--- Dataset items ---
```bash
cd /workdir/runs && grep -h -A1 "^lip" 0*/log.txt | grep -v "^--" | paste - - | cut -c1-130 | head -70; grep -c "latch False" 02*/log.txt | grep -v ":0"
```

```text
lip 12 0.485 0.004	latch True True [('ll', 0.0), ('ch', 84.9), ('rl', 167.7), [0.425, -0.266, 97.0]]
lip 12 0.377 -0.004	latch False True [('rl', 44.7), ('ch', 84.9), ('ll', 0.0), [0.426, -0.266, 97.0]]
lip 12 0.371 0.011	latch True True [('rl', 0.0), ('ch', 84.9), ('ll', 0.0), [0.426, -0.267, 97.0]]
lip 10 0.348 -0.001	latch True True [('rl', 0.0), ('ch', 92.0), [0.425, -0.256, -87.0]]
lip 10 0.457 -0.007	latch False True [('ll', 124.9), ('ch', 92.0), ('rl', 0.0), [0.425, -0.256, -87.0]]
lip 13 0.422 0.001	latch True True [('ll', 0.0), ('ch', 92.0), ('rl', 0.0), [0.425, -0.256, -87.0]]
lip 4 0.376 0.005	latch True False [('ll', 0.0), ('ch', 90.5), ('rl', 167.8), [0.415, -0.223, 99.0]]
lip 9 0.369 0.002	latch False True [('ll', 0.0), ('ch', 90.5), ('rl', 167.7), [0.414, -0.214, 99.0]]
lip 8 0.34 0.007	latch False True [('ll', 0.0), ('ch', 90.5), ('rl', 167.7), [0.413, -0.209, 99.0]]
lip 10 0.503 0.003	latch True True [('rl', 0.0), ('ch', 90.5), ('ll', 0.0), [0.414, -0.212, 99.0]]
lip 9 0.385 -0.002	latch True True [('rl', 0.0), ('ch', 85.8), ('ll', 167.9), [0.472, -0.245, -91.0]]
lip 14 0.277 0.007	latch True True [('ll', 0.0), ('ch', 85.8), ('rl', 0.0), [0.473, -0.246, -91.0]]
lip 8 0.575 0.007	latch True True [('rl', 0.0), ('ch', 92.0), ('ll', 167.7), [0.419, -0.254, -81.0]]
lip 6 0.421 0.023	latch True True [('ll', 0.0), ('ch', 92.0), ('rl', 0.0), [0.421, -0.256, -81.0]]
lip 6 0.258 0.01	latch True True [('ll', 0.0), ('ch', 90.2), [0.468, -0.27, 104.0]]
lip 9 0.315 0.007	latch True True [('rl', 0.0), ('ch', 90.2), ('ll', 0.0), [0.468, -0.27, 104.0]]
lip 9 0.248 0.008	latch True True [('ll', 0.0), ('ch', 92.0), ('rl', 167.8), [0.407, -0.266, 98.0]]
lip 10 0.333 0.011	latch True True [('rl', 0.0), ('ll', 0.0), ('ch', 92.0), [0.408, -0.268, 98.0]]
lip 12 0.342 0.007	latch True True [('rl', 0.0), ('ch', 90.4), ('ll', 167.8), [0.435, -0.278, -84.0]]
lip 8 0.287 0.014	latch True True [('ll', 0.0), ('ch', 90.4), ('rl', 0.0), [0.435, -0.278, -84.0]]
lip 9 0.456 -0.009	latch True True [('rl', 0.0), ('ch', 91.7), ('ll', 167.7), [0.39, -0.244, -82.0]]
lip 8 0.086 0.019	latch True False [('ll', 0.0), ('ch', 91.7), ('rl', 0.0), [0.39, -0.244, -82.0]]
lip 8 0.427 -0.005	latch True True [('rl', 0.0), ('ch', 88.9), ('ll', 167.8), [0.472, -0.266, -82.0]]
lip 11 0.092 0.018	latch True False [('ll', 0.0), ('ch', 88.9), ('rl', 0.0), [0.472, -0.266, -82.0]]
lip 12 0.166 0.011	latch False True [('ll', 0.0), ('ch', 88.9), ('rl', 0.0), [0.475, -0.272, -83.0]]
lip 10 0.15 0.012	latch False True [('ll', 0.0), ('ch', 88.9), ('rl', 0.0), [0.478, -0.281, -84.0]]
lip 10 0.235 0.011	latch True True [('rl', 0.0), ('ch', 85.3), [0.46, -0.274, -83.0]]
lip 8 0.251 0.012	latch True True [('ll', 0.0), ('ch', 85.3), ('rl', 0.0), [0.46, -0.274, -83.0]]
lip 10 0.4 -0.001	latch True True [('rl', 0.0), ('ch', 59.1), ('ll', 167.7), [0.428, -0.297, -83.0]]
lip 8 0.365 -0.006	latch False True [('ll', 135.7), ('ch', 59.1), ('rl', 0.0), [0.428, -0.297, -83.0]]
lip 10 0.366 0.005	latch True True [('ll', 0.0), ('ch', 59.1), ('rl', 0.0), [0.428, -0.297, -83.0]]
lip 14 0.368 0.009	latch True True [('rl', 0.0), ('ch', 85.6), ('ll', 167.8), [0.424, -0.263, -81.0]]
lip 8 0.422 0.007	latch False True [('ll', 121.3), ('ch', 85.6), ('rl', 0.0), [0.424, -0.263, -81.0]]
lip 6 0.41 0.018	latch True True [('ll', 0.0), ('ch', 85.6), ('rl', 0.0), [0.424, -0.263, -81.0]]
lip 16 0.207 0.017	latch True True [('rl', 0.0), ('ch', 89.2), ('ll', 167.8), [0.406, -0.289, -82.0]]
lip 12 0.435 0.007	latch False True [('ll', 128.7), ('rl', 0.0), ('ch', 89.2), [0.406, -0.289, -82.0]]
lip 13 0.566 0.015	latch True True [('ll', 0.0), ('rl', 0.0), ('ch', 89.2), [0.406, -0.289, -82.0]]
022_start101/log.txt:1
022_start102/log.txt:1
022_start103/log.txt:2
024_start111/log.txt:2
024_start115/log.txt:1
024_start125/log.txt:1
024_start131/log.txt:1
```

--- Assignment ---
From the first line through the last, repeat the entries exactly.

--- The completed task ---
```bash
cd /workdir/runs && grep -h -A1 "^lip" 0*/log.txt | grep -v "^--" | paste - - | cut -c1-130 | head -70; grep -c "latch False" 02*/log.txt | grep -v ":0"
```

```text
lip 12 0.485 0.004	latch True True [('ll', 0.0), ('ch', 84.9), ('rl', 167.7), [0.425, -0.266, 97.0]]
lip 12 0.377 -0.004	latch False True [('rl', 44.7), ('ch', 84.9), ('ll', 0.0), [0.426, -0.266, 97.0]]
lip 12 0.371 0.011	latch True True [('rl', 0.0), ('ch', 84.9), ('ll', 0.0), [0.426, -0.267, 97.0]]
lip 10 0.348 -0.001	latch True True [('rl', 0.0), ('ch', 92.0), [0.425, -0.256, -87.0]]
lip 10 0.457 -0.007	latch False True [('ll', 124.9), ('ch', 92.0), ('rl', 0.0), [0.425, -0.256, -87.0]]
lip 13 0.422 0.001	latch True True [('ll', 0.0), ('ch', 92.0), ('rl', 0.0), [0.425, -0.256, -87.0]]
lip 4 0.376 0.005	latch True False [('ll', 0.0), ('ch', 90.5), ('rl', 167.8), [0.415, -0.223, 99.0]]
lip 9 0.369 0.002	latch False True [('ll', 0.0), ('ch', 90.5), ('rl', 167.7), [0.414, -0.214, 99.0]]
lip 8 0.34 0.007	latch False True [('ll', 0.0), ('ch', 90.5), ('rl', 167.7), [0.413, -0.209, 99.0]]
lip 10 0.503 0.003	latch True True [('rl', 0.0), ('ch', 90.5), ('ll', 0.0), [0.414, -0.212, 99.0]]
lip 9 0.385 -0.002	latch True True [('rl', 0.0), ('ch', 85.8), ('ll', 167.9), [0.472, -0.245, -91.0]]
lip 14 0.277 0.007	latch True True [('ll', 0.0), ('ch', 85.8), ('rl', 0.0), [0.473, -0.246, -91.0]]
lip 8 0.575 0.007	latch True True [('rl', 0.0), ('ch', 92.0), ('ll', 167.7), [0.419, -0.254, -81.0]]
lip 6 0.421 0.023	latch True True [('ll', 0.0), ('ch', 92.0), ('rl', 0.0), [0.421, -0.256, -81.0]]
lip 6 0.258 0.01	latch True True [('ll', 0.0), ('ch', 90.2), [0.468, -0.27, 104.0]]
lip 9 0.315 0.007	latch True True [('rl', 0.0), ('ch', 90.2), ('ll', 0.0), [0.468, -0.27, 104.0]]
lip 9 0.248 0.008	latch True True [('ll', 0.0), ('ch', 92.0), ('rl', 167.8), [0.407, -0.266, 98.0]]
lip 10 0.333 0.011	latch True True [('rl', 0.0), ('ll', 0.0), ('ch', 92.0), [0.408, -0.268, 98.0]]
lip 12 0.342 0.007	latch True True [('rl', 0.0), ('ch', 90.4), ('ll', 167.8), [0.435, -0.278, -84.0]]
lip 8 0.287 0.014	latch True True [('ll', 0.0), ('ch', 90.4), ('rl', 0.0), [0.435, -0.278, -84.0]]
lip 9 0.456 -0.009	latch True True [('rl', 0.0), ('ch', 91.7), ('ll', 167.7), [0.39, -0.244, -82.0]]
lip 8 0.086 0.019	latch True False [('ll', 0.0), ('ch', 91.7), ('rl', 0.0), [0.39, -0.244, -82.0]]
lip 8 0.427 -0.005	latch True True [('rl', 0.0), ('ch', 88.9), ('ll', 167.8), [0.472, -0.266, -82.0]]
lip 11 0.092 0.018	latch True False [('ll', 0.0), ('ch', 88.9), ('rl', 0.0), [0.472, -0.266, -82.0]]
lip 12 0.166 0.011	latch False True [('ll', 0.0), ('ch', 88.9), ('rl', 0.0), [0.475, -0.272, -83.0]]
lip 10 0.15 0.012	latch False True [('ll', 0.0), ('ch', 88.9), ('rl', 0.0), [0.478, -0.281, -84.0]]
lip 10 0.235 0.011	latch True True [('rl', 0.0), ('ch', 85.3), [0.46, -0.274, -83.0]]
lip 8 0.251 0.012	latch True True [('ll', 0.0), ('ch', 85.3), ('rl', 0.0), [0.46, -0.274, -83.0]]
lip 10 0.4 -0.001	latch True True [('rl', 0.0), ('ch', 59.1), ('ll', 167.7), [0.428, -0.297, -83.0]]
lip 8 0.365 -0.006	latch False True [('ll', 135.7), ('ch', 59.1), ('rl', 0.0), [0.428, -0.297, -83.0]]
lip 10 0.366 0.005	latch True True [('ll', 0.0), ('ch', 59.1), ('rl', 0.0), [0.428, -0.297, -83.0]]
lip 14 0.368 0.009	latch True True [('rl', 0.0), ('ch', 85.6), ('ll', 167.8), [0.424, -0.263, -81.0]]
lip 8 0.422 0.007	latch False True [('ll', 121.3), ('ch', 85.6), ('rl', 0.0), [0.424, -0.263, -81.0]]
lip 6 0.41 0.018	latch True True [('ll', 0.0), ('ch', 85.6), ('rl', 0.0), [0.424, -0.263, -81.0]]
lip 16 0.207 0.017	latch True True [('rl', 0.0), ('ch', 89.2), ('ll', 167.8), [0.406, -0.289, -82.0]]
lip 12 0.435 0.007	latch False True [('ll', 128.7), ('rl', 0.0), ('ch', 89.2), [0.406, -0.289, -82.0]]
lip 13 0.566 0.015	latch True True [('ll', 0.0), ('rl', 0.0), ('ch', 89.2), [0.406, -0.289, -82.0]]
022_start101/log.txt:1
022_start102/log.txt:1
022_start103/log.txt:2
024_start111/log.txt:2
024_start115/log.txt:1
024_start125/log.txt:1
024_start131/log.txt:1
```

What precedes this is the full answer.